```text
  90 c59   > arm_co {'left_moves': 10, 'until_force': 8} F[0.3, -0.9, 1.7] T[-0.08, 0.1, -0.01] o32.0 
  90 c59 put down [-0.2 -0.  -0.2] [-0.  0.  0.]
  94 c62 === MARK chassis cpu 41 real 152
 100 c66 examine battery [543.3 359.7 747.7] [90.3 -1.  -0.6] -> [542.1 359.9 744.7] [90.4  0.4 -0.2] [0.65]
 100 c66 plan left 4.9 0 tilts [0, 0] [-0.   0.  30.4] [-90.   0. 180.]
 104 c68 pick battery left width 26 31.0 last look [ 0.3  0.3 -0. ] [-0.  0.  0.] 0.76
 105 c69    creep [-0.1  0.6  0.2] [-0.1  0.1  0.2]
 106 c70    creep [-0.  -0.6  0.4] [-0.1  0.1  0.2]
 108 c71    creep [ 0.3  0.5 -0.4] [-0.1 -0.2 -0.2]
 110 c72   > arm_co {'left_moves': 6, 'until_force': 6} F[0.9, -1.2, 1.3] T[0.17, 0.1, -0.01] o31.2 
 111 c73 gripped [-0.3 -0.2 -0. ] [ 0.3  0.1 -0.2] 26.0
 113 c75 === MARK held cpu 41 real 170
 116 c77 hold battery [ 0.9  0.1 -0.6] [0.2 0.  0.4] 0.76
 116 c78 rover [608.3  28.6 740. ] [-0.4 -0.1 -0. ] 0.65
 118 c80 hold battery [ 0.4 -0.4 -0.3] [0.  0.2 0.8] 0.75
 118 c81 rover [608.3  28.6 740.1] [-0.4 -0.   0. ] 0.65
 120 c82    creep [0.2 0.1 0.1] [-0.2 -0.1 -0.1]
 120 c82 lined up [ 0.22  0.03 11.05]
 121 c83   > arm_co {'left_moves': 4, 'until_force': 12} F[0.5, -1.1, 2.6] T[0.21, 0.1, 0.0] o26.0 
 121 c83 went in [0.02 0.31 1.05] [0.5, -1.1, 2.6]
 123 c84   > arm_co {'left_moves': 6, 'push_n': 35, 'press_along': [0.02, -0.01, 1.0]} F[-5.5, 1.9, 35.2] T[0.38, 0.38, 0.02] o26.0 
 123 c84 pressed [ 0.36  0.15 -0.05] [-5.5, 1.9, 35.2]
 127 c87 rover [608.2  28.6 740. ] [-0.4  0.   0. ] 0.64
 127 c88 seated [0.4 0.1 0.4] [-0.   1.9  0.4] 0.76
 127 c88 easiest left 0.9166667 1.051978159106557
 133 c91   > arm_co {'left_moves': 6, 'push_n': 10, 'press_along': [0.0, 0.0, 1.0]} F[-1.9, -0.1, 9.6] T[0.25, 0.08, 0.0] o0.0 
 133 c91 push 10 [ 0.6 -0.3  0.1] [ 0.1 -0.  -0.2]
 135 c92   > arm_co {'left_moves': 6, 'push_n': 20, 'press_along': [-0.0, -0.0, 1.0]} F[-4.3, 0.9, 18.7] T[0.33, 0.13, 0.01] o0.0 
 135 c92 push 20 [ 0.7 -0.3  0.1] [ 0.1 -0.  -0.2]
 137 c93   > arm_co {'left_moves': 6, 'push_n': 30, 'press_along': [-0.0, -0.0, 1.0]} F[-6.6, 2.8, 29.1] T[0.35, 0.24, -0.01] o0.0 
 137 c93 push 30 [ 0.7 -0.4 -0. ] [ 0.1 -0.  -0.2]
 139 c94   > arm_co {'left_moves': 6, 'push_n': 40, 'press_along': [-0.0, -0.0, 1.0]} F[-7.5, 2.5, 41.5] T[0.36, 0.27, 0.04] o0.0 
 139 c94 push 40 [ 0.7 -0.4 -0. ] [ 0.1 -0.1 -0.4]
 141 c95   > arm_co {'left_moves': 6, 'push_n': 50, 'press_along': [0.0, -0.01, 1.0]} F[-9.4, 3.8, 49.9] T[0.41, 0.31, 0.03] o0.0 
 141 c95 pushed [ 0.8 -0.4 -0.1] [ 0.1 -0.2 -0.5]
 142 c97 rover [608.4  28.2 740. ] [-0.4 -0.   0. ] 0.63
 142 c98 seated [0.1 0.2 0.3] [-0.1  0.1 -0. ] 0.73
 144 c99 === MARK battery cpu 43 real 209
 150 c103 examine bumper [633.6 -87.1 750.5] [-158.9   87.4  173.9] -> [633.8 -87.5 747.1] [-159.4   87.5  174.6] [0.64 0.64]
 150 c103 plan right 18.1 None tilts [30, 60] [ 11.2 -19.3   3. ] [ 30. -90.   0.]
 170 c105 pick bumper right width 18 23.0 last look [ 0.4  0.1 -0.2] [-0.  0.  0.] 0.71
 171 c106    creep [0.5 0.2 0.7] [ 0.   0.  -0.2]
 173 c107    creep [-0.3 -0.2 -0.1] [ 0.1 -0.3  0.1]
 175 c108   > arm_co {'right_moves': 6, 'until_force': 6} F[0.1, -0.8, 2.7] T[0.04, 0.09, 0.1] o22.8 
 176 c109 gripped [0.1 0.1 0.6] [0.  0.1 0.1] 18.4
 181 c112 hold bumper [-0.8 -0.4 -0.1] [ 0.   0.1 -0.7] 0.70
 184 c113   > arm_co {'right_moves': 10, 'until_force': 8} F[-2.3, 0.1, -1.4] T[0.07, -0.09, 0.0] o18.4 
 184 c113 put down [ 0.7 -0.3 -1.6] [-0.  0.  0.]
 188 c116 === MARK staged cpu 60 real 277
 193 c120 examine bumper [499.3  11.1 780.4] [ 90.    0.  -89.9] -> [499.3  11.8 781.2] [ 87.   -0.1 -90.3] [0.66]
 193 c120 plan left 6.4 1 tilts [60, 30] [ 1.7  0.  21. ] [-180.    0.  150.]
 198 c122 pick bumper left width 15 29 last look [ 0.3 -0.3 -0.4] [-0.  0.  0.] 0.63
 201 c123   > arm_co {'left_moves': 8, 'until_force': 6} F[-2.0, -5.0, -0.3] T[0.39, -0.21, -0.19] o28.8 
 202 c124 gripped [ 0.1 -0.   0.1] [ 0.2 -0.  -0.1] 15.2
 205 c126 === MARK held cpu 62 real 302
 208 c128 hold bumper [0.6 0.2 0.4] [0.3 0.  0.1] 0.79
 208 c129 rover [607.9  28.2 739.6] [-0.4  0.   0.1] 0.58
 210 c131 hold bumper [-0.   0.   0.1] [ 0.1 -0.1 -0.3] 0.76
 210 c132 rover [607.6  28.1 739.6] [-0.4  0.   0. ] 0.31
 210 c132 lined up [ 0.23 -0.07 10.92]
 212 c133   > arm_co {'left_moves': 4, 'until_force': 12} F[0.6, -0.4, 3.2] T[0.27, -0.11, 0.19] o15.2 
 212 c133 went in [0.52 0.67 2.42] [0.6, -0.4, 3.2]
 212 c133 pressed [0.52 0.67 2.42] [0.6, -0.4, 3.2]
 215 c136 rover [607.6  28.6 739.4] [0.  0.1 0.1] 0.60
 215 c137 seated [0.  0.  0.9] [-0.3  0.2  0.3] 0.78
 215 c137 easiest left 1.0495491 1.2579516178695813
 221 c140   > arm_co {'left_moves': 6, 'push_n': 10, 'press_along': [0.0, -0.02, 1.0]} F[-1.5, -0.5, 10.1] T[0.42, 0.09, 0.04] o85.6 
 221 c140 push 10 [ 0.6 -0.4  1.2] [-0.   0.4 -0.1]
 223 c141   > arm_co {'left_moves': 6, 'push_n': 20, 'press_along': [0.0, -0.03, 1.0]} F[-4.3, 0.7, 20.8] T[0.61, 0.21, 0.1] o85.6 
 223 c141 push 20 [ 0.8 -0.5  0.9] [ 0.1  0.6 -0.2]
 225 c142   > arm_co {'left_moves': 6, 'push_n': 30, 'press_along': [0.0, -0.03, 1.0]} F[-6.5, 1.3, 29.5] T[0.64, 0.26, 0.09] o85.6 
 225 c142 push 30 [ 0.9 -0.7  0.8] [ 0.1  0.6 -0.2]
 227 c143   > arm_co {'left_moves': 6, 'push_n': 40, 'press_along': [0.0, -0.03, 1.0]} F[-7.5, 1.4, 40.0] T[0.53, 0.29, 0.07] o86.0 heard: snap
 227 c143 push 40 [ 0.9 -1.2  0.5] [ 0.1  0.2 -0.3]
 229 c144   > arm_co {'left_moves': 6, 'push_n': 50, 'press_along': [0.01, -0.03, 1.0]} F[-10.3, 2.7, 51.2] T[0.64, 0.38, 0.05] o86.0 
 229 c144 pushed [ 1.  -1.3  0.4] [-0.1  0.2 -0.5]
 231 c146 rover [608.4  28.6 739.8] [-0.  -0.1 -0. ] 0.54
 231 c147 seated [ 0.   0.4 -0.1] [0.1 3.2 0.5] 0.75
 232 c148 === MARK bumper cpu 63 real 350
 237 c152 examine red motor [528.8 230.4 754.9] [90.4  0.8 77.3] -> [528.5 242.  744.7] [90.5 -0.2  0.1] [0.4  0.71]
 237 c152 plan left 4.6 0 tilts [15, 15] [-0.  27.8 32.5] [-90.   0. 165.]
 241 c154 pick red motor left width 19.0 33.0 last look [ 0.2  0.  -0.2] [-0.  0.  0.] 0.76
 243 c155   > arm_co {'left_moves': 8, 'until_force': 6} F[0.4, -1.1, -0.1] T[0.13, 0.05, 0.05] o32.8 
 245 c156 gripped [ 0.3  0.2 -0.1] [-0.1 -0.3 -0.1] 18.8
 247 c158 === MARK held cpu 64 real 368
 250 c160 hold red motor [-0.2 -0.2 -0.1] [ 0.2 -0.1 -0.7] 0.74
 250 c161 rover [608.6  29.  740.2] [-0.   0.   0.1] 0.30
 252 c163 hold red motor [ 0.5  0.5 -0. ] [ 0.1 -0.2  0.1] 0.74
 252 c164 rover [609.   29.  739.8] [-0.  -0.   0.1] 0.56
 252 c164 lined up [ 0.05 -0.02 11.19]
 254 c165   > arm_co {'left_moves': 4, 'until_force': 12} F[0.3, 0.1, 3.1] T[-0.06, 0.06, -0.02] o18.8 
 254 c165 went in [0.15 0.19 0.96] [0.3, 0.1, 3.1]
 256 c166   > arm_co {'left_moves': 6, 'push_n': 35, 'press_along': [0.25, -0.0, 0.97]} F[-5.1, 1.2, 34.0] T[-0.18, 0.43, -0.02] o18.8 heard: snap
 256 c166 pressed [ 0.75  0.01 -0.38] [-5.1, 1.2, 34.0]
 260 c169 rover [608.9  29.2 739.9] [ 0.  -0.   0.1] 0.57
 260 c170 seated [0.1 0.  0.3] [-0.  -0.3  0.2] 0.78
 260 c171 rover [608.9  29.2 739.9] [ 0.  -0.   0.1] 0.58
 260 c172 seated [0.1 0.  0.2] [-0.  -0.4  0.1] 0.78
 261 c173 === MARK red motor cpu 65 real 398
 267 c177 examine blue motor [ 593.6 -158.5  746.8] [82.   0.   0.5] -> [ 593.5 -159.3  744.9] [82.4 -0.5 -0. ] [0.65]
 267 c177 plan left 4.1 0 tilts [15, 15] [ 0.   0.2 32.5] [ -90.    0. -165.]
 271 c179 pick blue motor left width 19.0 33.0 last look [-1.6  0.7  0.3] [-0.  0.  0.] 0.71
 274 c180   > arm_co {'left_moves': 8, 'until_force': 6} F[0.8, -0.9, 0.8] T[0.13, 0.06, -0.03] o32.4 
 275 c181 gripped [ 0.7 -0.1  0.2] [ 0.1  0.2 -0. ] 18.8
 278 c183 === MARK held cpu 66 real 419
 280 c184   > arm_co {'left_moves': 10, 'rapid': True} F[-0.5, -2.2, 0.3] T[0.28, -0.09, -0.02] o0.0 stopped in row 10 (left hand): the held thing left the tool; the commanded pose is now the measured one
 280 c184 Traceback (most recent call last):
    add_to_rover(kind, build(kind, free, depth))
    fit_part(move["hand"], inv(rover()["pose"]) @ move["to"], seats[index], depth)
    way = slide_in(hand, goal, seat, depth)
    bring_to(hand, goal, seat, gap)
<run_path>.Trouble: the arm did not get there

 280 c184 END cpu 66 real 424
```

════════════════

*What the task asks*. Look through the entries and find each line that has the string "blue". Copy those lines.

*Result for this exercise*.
 267 c177 examine blue motor [ 593.6 -158.5  746.8] [82.   0.   0.5] -> [ 593.5 -159.3  744.9] [82.4 -0.5 -0. ] [0.65]
 271 c179 pick blue motor left width 19.0 33.0 last look [-1.6  0.7  0.3] [-0.  0.  0.] 0.71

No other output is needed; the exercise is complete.